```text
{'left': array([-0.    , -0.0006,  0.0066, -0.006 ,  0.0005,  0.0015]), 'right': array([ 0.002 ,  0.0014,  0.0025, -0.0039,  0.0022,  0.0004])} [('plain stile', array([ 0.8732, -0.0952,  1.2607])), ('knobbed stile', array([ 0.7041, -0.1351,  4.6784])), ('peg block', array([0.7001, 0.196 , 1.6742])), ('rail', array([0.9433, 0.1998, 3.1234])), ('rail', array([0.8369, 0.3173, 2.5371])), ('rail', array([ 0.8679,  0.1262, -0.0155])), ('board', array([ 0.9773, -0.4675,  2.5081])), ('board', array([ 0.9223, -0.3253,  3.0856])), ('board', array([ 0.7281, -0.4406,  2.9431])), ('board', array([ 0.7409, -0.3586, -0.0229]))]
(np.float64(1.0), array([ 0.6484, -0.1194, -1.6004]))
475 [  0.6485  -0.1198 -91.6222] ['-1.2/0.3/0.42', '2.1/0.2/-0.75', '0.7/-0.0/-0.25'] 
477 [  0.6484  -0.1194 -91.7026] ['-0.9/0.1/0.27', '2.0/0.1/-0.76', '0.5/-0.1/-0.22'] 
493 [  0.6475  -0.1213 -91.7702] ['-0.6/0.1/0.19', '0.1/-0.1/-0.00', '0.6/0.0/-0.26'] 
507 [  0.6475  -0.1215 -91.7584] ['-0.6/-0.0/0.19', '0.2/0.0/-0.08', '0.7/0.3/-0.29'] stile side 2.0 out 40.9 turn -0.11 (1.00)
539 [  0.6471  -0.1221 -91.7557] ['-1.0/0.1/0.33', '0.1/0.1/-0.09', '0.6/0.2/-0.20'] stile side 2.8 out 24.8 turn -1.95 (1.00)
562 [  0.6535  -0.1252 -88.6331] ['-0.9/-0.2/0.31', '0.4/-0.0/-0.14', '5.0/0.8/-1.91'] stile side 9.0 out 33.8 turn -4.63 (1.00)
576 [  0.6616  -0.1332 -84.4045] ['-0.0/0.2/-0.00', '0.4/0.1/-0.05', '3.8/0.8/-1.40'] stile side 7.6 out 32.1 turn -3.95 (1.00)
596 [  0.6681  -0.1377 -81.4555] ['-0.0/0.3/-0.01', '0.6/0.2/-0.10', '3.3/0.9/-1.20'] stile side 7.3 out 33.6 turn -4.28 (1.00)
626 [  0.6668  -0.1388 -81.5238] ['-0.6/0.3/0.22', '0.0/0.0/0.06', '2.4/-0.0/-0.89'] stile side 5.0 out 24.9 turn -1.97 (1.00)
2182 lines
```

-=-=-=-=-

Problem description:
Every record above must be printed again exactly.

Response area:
```text
{'left': array([-0.    , -0.0006,  0.0066, -0.006 ,  0.0005,  0.0015]), 'right': array([ 0.002 ,  0.0014,  0.0025, -0.0039,  0.0022,  0.0004])} [('plain stile', array([ 0.8732, -0.0952,  1.2607])), ('knobbed stile', array([ 0.7041, -0.1351,  4.6784])), ('peg block', array([0.7001, 0.196 , 1.6742])), ('rail', array([0.9433, 0.1998, 3.1234])), ('rail', array([0.8369, 0.3173, 2.5371])), ('rail', array([ 0.8679,  0.1262, -0.0155])), ('board', array([ 0.9773, -0.4675,  2.5081])), ('board', array([ 0.9223, -0.3253,  3.0856])), ('board', array([ 0.7281, -0.4406,  2.9431])), ('board', array([ 0.7409, -0.3586, -0.0229]))]
(np.float64(1.0), array([ 0.6484, -0.1194, -1.6004]))
475 [  0.6485  -0.1198 -91.6222] ['-1.2/0.3/0.42', '2.1/0.2/-0.75', '0.7/-0.0/-0.25'] 
477 [  0.6484  -0.1194 -91.7026] ['-0.9/0.1/0.27', '2.0/0.1/-0.76', '0.5/-0.1/-0.22'] 
493 [  0.6475  -0.1213 -91.7702] ['-0.6/0.1/0.19', '0.1/-0.1/-0.00', '0.6/0.0/-0.26'] 
507 [  0.6475  -0.1215 -91.7584] ['-0.6/-0.0/0.19', '0.2/0.0/-0.08', '0.7/0.3/-0.29'] stile side 2.0 out 40.9 turn -0.11 (1.00)
539 [  0.6471  -0.1221 -91.7557] ['-1.0/0.1/0.33', '0.1/0.1/-0.09', '0.6/0.2/-0.20'] stile side 2.8 out 24.8 turn -1.95 (1.00)
562 [  0.6535  -0.1252 -88.6331] ['-0.9/-0.2/0.31', '0.4/-0.0/-0.14', '5.0/0.8/-1.91'] stile side 9.0 out 33.8 turn -4.63 (1.00)
576 [  0.6616  -0.1332 -84.4045] ['-0.0/0.2/-0.00', '0.4/0.1/-0.05', '3.8/0.8/-1.40'] stile side 7.6 out 32.1 turn -3.95 (1.00)
596 [  0.6681  -0.1377 -81.4555] ['-0.0/0.3/-0.01', '0.6/0.2/-0.10', '3.3/0.9/-1.20'] stile side 7.3 out 33.6 turn -4.28 (1.00)
626 [  0.6668  -0.1388 -81.5238] ['-0.6/0.3/0.22', '0.0/0.0/0.06', '2.4/-0.0/-0.89'] stile side 5.0 out 24.9 turn -1.97 (1.00)
2182 lines
```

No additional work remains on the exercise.